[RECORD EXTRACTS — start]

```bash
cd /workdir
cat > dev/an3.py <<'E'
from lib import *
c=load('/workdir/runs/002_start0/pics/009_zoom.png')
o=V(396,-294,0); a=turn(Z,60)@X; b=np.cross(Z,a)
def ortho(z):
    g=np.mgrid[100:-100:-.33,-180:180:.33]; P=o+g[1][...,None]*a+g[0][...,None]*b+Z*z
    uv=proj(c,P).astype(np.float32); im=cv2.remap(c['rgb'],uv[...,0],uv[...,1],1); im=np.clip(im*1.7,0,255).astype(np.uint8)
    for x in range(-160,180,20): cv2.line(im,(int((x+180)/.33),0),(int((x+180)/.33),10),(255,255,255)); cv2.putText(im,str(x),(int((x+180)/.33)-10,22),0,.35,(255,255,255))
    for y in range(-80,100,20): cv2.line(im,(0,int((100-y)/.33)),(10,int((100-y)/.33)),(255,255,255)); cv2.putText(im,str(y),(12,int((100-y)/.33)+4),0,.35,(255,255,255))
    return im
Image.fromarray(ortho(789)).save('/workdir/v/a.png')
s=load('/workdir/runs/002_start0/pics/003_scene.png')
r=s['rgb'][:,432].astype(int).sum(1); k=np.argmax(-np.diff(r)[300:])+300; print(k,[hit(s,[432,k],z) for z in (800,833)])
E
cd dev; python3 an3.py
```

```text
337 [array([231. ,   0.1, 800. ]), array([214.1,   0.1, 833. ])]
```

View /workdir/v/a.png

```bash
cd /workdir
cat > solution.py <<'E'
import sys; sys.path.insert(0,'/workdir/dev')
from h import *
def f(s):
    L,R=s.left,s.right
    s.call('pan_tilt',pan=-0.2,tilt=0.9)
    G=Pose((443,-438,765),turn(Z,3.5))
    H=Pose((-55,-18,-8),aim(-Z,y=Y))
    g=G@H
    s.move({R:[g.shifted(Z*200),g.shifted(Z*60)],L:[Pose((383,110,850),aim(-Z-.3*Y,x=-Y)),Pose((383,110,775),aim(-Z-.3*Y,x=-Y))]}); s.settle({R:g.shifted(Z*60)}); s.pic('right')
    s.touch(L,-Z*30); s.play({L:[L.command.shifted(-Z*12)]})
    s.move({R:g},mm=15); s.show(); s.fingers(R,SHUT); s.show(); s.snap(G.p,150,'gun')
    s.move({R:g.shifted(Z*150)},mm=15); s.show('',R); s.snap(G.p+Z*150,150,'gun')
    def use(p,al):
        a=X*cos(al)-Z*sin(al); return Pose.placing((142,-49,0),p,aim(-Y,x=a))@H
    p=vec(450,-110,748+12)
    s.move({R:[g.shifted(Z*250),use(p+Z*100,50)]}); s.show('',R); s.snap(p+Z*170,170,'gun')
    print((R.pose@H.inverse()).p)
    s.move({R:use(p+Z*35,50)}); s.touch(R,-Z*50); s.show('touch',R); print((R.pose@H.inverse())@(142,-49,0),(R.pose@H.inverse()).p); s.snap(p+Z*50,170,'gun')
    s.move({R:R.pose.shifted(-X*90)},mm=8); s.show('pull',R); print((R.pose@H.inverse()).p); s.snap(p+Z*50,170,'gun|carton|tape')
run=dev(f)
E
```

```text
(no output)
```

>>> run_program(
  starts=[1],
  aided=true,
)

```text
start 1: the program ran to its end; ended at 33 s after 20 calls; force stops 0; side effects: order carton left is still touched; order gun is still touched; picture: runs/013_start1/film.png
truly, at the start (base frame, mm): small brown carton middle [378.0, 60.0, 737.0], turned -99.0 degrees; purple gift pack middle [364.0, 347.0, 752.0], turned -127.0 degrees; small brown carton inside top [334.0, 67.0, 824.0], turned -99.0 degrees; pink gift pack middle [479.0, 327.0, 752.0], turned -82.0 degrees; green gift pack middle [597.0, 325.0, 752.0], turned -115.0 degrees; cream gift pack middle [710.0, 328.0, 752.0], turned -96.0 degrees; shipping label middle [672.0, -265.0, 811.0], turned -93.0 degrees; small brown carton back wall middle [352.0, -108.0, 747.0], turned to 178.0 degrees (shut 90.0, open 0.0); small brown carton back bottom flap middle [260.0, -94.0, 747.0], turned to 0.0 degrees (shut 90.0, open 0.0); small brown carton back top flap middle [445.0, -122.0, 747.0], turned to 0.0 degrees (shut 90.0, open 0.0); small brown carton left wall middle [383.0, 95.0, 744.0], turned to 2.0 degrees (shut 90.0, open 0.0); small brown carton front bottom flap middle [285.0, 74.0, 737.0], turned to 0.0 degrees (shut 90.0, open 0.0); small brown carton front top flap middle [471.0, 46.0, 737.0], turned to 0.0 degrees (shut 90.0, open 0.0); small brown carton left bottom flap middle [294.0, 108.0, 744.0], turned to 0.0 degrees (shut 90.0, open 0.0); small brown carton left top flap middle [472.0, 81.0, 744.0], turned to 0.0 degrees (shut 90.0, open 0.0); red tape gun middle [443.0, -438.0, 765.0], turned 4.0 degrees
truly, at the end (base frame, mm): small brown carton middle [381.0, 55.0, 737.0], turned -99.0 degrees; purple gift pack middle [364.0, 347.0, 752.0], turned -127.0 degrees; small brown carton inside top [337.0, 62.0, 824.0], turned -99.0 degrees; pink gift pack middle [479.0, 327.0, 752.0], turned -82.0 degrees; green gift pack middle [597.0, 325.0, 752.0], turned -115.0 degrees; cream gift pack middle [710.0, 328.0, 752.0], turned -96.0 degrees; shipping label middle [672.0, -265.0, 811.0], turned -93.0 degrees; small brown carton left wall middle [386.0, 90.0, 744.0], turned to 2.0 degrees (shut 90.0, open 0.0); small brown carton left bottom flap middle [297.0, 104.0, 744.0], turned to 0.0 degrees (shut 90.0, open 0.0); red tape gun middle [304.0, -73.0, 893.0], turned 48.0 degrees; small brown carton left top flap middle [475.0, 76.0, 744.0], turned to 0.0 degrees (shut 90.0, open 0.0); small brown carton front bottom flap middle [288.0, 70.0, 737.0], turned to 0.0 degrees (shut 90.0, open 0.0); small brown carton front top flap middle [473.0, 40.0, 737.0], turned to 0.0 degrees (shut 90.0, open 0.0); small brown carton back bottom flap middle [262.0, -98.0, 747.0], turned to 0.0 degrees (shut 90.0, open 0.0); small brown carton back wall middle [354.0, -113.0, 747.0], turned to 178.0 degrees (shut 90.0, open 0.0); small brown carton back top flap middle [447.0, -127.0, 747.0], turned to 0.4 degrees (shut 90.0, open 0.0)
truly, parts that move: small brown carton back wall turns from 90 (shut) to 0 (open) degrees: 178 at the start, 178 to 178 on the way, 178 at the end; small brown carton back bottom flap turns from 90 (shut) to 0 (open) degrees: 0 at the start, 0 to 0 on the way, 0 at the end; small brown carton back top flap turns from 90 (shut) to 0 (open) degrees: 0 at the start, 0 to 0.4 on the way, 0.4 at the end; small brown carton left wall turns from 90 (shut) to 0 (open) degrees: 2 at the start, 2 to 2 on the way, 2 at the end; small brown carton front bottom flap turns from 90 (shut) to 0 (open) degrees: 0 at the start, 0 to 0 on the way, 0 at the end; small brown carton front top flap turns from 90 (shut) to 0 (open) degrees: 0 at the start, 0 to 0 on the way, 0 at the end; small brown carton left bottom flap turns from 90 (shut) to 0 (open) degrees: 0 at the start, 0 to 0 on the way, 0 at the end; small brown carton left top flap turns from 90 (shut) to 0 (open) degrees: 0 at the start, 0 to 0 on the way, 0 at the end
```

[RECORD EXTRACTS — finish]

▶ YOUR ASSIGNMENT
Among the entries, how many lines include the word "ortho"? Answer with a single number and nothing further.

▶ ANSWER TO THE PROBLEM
2